Dear Infinite Flight Community,

My name is Sebastien as you can probably see it on the author field of this post. I am a 23 year old student passionnate about aviation. I’ve been playing IF on and off for quite a few years now but got more seriously into the game at the start of this year, especially focusing on the air traffic control part. I have been accepted a few weeks ago into the fabulous IFATC team as an ATC specialist and I probably have already controlled you somewhere :p

But enough about me as this post mostly concerns ideas and remarks I wanted to share to pilots and controllers concerning what reactions to follow when given a particular ATC instruction.

To be honest, I have been thinking of writing this post for some time now and I’m finally doing it now. The post is here to share you things that annoy us as controllers and can sometimes augment our stress and nervosity whilst controlling, especially in busy airspaces.

The way this post will work is: I will cover each topic with a bullet point going from the start of your flight to the end of it so it seems more natural. Then, I will recap general remarks that are most important to help us controlling in better conditions. Let us now start !

Additional comments: please note that most points assume there is an active controller for the given airfield. If it is not assumed, it will be explicitely written. Also, some bullet points are listed in more detail in the official IFATC manual which I will link at the end of this message.


Start of your journey: Ground frequency

Ground control
  • Callsign has to be double-checked: the use of “heavy” in the callsign should only be used for heavy aircraft, that is, long haul aircraft that have a fair amount of passengers and fuel on board. To be more precise, “heavy” should be used if the MTOW (Maximum Take-Off Weight) is at least 136 tonnes. As for “super”, it should only be used for a heavy 747 or an A380, but nothing else. Spawning at an airport with a cessna whose callsign is “Speedbird 723 heavy” is not a good way of proceeding.

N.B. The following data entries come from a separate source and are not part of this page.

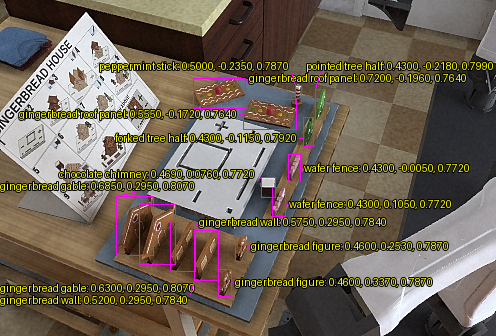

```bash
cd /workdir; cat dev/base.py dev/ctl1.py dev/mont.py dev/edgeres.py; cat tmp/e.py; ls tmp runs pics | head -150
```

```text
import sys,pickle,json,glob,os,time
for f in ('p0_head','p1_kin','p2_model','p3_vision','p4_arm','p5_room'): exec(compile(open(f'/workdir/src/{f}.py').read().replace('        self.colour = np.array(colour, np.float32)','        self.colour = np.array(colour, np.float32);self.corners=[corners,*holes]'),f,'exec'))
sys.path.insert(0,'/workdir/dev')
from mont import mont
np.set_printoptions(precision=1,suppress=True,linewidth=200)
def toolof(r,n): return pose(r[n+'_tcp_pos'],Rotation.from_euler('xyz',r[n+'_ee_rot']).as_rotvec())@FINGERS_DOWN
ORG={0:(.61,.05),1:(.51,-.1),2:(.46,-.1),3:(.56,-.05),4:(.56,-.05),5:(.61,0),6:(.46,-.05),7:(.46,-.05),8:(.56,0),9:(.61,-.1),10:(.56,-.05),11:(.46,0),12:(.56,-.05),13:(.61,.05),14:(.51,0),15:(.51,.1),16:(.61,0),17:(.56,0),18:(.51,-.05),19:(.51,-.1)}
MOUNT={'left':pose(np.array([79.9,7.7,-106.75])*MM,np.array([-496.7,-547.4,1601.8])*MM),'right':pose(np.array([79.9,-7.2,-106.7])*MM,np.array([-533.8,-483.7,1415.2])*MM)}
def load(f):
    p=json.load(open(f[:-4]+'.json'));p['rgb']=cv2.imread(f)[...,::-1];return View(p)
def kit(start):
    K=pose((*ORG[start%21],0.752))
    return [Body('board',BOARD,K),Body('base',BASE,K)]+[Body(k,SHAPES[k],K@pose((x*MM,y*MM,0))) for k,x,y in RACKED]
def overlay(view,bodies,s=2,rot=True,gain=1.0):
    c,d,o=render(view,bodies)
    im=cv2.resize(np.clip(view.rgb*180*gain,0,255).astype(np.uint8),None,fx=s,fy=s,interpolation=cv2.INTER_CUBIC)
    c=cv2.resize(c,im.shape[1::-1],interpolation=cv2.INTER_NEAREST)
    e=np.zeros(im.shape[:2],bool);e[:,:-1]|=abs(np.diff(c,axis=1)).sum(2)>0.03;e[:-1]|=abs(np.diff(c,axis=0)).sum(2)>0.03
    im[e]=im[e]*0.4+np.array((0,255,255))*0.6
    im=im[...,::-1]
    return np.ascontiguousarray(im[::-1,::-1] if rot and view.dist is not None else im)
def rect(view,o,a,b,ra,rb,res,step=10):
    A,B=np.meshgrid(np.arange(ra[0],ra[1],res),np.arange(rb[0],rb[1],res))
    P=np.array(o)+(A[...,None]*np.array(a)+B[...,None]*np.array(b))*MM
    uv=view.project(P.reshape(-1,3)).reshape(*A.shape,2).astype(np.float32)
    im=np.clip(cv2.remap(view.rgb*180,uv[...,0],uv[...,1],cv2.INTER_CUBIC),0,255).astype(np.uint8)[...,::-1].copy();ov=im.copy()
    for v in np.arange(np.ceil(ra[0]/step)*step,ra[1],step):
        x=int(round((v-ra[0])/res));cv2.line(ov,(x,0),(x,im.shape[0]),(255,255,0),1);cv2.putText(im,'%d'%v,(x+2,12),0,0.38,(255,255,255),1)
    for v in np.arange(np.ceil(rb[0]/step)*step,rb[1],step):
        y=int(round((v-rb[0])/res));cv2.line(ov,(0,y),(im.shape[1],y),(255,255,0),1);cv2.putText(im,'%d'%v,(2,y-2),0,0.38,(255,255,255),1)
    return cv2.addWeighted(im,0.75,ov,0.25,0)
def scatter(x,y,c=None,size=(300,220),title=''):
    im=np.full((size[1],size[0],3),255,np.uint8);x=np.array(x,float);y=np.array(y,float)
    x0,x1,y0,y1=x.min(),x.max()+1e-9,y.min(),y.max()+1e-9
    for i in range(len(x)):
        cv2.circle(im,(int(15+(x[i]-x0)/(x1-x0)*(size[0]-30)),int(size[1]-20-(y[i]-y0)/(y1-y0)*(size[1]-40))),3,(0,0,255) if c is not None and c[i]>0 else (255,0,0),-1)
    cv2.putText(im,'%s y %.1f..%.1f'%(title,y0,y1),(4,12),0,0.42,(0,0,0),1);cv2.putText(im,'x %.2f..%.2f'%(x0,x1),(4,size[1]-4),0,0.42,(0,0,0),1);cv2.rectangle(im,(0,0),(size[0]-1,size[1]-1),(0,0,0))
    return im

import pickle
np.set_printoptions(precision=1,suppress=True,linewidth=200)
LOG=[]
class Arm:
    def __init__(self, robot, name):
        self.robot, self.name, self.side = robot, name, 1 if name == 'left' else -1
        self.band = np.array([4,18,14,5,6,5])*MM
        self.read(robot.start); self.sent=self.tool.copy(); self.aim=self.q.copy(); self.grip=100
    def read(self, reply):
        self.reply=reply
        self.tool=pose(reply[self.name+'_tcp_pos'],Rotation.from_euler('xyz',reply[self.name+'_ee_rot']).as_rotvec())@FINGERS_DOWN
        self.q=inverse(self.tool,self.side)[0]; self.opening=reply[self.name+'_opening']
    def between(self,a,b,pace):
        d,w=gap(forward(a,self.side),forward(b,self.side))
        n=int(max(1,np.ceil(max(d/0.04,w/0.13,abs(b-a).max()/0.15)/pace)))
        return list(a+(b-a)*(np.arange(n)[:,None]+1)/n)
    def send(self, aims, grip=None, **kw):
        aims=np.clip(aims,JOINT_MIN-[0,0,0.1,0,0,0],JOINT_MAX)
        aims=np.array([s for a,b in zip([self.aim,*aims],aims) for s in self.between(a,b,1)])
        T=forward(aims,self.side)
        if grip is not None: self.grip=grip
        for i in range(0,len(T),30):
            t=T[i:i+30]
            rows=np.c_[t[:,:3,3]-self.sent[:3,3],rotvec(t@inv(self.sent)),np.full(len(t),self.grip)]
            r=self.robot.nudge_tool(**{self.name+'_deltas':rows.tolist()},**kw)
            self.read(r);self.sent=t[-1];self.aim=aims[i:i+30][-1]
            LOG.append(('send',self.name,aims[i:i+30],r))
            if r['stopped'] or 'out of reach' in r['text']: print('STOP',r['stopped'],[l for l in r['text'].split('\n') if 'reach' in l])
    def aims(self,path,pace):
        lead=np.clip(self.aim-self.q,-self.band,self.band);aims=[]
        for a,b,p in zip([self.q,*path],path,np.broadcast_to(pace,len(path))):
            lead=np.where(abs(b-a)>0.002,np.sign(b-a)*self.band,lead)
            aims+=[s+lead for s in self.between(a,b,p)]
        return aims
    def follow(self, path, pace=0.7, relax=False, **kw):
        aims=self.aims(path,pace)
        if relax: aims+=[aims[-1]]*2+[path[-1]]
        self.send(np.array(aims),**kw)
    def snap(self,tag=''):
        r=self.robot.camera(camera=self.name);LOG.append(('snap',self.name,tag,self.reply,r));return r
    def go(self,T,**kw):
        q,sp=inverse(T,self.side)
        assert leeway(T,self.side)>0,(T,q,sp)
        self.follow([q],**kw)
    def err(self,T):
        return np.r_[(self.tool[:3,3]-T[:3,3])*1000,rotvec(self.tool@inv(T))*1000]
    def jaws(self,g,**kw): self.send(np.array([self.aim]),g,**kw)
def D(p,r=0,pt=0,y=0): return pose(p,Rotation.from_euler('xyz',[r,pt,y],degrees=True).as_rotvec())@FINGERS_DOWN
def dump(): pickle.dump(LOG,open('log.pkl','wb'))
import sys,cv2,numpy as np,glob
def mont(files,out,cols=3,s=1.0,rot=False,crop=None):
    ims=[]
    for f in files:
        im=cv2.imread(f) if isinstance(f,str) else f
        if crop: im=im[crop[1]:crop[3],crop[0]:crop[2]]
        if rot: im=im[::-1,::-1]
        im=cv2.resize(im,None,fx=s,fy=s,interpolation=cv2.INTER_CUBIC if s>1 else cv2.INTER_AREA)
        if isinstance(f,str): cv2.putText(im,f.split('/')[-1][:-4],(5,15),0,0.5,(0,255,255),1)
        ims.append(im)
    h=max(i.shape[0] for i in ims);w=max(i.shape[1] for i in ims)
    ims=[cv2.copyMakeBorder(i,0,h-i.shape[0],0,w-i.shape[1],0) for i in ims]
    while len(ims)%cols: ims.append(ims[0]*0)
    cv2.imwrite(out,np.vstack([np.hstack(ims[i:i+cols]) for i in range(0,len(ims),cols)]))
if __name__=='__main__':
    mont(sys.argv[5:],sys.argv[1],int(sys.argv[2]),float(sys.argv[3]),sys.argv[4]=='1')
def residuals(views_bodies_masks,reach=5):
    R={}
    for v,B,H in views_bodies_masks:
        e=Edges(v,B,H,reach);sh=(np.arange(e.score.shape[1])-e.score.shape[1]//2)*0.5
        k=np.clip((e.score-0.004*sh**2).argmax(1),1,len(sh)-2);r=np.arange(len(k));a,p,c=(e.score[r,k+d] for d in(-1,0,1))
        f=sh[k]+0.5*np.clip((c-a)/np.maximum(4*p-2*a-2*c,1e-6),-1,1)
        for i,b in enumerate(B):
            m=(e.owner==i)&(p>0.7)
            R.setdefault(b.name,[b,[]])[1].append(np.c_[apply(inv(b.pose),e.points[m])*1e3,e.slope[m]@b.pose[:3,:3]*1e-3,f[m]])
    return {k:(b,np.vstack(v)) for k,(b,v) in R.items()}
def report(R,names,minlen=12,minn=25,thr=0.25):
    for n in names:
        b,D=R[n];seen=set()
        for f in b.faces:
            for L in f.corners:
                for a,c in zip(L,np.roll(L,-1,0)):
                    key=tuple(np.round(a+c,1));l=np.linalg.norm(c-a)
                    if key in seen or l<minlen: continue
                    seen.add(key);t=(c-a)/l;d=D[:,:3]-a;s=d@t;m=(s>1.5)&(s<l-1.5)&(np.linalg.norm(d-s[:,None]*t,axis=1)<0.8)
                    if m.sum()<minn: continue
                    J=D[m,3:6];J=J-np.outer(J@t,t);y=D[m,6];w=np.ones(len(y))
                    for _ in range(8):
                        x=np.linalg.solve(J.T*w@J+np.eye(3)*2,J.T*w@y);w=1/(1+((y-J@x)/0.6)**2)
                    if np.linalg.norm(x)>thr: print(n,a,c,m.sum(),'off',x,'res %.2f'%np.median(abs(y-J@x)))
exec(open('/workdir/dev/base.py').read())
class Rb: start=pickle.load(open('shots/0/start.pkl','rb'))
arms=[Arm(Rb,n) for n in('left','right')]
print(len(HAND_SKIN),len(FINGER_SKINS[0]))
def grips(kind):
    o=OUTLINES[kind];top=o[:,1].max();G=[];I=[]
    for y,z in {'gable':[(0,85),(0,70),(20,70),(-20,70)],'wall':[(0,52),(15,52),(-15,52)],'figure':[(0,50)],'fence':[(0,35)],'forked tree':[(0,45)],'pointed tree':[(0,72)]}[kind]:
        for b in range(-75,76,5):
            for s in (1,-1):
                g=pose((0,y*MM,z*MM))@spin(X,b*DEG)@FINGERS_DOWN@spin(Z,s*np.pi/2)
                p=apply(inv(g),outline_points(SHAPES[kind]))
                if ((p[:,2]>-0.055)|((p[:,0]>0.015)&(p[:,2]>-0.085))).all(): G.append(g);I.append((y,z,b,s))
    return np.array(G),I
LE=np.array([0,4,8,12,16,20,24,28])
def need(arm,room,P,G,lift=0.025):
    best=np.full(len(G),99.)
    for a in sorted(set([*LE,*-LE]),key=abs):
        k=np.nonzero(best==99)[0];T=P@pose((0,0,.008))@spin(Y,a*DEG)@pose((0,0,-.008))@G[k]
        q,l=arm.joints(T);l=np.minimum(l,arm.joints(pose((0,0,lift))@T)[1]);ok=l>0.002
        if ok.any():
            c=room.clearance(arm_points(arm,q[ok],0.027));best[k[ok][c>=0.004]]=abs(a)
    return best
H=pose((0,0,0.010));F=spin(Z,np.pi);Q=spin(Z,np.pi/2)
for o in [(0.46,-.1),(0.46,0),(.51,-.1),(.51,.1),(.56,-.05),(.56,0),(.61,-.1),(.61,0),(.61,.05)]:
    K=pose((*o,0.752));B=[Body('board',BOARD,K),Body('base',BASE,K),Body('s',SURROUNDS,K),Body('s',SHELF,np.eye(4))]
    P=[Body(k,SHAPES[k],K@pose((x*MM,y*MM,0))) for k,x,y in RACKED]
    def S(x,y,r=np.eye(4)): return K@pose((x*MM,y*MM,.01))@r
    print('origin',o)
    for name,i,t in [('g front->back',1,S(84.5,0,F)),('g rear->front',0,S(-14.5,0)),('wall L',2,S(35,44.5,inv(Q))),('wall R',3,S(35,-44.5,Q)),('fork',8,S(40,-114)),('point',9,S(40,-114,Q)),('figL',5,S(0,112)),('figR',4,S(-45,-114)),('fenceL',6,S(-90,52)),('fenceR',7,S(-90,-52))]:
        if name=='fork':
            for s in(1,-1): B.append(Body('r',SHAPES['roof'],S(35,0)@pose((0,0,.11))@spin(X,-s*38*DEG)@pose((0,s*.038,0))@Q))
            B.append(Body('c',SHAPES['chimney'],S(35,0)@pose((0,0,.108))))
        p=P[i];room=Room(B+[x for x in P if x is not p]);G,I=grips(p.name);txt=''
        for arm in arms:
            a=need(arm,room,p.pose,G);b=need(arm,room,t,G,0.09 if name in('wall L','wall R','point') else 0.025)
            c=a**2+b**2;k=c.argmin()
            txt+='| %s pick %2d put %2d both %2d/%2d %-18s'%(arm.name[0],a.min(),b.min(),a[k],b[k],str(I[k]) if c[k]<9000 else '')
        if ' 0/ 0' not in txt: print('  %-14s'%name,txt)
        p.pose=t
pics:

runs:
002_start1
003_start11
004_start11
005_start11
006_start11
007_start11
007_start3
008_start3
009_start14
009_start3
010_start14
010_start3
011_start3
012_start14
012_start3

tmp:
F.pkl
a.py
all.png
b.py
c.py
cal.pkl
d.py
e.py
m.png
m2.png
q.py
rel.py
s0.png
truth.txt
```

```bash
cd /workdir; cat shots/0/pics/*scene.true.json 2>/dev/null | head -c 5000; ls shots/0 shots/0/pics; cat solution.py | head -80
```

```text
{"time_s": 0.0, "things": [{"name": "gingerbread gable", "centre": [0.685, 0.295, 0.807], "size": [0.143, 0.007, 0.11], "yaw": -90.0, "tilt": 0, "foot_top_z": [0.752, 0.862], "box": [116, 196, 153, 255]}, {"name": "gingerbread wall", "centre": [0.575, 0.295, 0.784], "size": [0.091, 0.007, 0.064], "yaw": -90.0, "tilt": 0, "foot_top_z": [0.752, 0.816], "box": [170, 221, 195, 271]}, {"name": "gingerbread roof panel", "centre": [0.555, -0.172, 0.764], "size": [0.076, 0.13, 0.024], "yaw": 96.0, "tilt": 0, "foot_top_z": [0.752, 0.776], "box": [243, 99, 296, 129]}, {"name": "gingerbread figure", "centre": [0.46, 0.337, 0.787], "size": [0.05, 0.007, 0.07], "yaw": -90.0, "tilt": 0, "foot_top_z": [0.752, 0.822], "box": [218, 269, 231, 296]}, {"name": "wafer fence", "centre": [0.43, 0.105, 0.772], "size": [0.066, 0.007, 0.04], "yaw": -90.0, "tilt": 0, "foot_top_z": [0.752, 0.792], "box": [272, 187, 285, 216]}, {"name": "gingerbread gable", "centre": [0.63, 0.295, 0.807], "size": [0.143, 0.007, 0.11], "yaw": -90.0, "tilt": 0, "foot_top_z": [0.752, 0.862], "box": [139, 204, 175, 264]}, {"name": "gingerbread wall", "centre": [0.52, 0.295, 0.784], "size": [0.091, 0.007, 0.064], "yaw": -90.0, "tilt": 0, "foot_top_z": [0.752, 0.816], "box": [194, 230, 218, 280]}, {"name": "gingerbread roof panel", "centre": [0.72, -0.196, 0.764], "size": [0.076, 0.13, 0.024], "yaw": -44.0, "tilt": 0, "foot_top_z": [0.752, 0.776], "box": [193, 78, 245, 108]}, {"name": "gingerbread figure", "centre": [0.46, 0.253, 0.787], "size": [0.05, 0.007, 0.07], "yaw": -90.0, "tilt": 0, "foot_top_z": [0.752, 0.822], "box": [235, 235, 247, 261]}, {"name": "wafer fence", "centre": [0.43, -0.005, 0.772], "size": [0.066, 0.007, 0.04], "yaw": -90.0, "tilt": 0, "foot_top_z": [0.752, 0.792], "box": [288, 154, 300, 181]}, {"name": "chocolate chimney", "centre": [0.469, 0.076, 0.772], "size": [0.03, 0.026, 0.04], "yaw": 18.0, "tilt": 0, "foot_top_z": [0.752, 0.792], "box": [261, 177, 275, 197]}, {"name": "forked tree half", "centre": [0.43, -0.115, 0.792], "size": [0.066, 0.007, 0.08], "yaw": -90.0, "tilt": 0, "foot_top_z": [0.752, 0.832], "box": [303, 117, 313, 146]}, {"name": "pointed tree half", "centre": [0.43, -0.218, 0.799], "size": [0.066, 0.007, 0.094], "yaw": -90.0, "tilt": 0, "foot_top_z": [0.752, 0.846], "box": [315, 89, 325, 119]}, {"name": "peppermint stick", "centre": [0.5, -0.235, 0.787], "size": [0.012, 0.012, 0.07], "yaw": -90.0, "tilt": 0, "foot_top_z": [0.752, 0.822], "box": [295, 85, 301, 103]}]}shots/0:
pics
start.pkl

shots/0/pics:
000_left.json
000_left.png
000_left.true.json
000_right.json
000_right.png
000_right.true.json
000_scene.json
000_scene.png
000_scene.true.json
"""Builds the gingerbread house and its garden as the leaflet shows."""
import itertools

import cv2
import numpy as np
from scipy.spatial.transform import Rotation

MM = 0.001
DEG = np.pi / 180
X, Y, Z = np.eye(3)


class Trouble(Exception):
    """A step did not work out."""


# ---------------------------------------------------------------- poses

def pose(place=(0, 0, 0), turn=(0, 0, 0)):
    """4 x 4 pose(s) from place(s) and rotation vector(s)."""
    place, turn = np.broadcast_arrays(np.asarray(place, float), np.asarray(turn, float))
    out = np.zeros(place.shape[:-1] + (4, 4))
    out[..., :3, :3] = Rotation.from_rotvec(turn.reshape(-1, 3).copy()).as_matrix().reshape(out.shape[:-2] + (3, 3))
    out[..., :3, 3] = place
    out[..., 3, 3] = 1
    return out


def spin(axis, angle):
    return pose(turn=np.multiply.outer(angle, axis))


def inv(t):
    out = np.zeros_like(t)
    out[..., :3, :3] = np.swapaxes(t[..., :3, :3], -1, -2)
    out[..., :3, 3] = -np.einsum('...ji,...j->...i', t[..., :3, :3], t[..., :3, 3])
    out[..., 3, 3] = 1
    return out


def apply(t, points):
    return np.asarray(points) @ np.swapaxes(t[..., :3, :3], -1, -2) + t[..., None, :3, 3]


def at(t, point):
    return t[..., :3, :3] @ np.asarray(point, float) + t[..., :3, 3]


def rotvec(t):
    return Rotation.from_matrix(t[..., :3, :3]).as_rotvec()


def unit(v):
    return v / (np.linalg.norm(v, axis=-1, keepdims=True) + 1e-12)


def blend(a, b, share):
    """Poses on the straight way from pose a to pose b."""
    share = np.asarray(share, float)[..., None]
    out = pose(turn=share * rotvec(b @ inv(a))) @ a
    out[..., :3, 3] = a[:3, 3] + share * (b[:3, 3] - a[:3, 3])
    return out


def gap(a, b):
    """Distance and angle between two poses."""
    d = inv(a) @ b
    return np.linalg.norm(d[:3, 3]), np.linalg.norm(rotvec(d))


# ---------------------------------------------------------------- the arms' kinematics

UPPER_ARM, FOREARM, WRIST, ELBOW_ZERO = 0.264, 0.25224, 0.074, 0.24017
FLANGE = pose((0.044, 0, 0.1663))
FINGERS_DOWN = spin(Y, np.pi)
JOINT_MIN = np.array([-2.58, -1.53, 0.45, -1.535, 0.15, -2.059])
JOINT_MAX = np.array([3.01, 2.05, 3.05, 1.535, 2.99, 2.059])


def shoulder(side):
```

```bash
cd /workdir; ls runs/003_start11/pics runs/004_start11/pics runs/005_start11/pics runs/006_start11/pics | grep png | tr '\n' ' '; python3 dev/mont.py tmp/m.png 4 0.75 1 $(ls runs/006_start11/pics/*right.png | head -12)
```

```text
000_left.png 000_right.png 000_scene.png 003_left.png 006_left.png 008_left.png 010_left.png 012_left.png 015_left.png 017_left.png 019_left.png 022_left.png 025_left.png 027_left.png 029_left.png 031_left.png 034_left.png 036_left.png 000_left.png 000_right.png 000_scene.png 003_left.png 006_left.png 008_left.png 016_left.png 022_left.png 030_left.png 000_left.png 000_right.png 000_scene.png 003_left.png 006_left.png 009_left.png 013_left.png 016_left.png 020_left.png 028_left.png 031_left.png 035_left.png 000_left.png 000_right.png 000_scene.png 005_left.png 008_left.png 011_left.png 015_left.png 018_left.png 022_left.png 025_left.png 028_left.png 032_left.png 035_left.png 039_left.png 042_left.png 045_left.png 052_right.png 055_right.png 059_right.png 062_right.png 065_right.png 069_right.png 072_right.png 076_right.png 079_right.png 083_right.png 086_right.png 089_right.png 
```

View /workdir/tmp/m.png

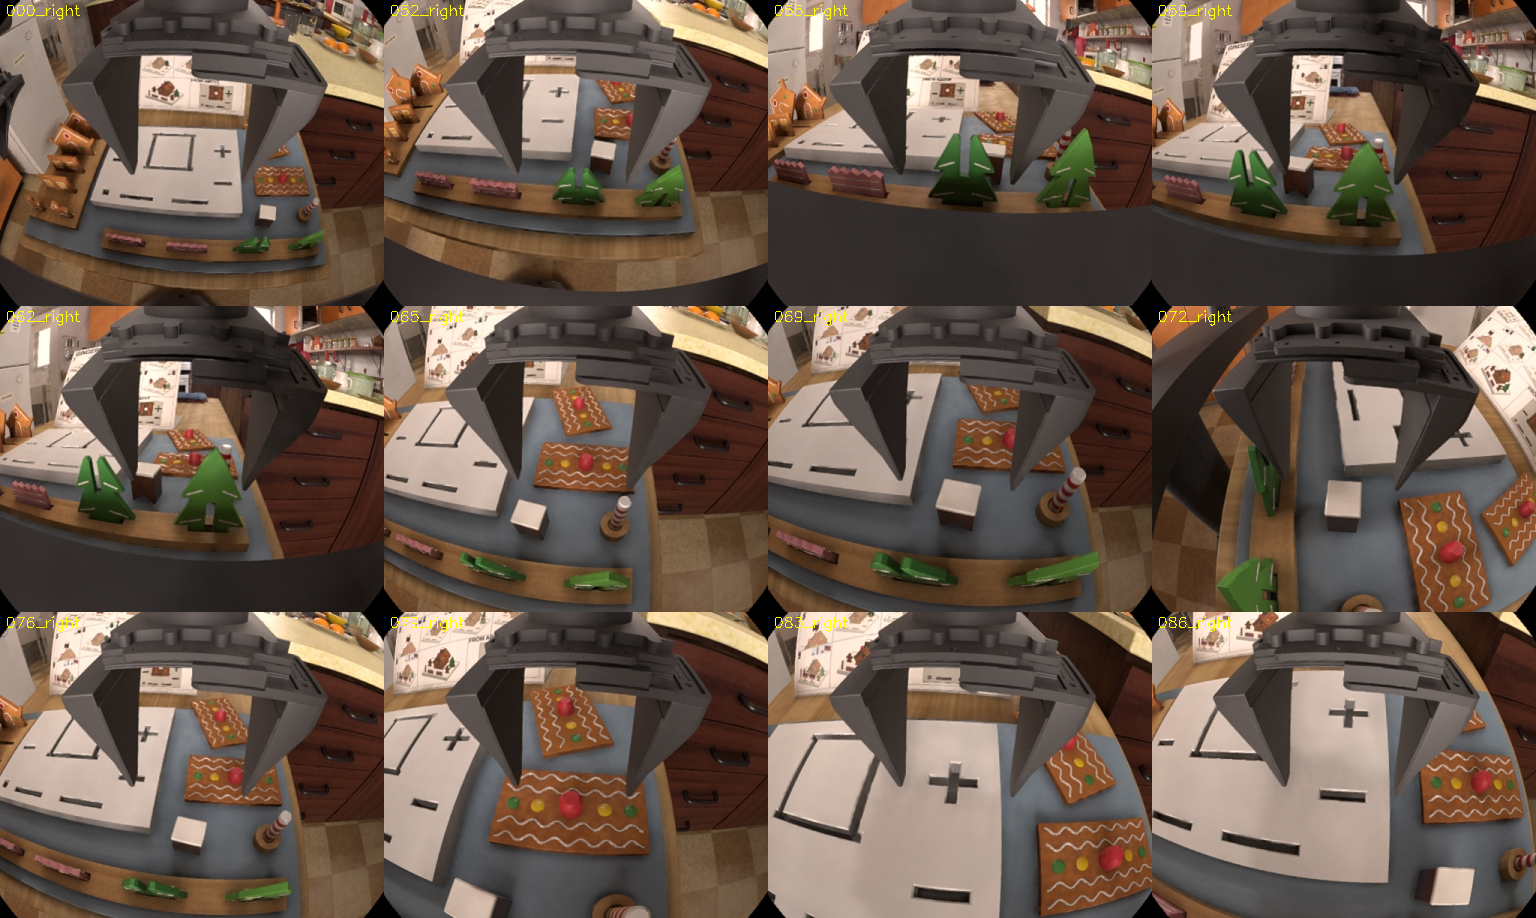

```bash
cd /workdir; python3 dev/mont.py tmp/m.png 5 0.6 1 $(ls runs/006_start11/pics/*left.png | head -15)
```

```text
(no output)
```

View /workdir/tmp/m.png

  • No pushback request when not needed: as you may know, on airports there are stands and gates. However, only gates usually require pushback. So generally try to observe where you decide to spawn in, in order to see if a pushback request is needed. If not, you can simply start your engines and call for taxi whenever you’re ready.

  • Reasonable taxi speeds when possible: this generally means that most of the time, you should keep a correct taxi speed (around 20 knots) especially when there is a lot of surrounding traffic on the airfield. Typically, this means that you should not taxi at 30 knots ground speed when you are following an aircraft going at half your taxi speed.

  • Inbound aircraft have the priority: landing aircraft generally have the priority just like passengers getting off a bus have. This obviously means that you should give way to an eventual aircraft exiting the runway as he generally is taxiing faster than you are. If however, you are taxiing faster than him, please refer to the bullet point above.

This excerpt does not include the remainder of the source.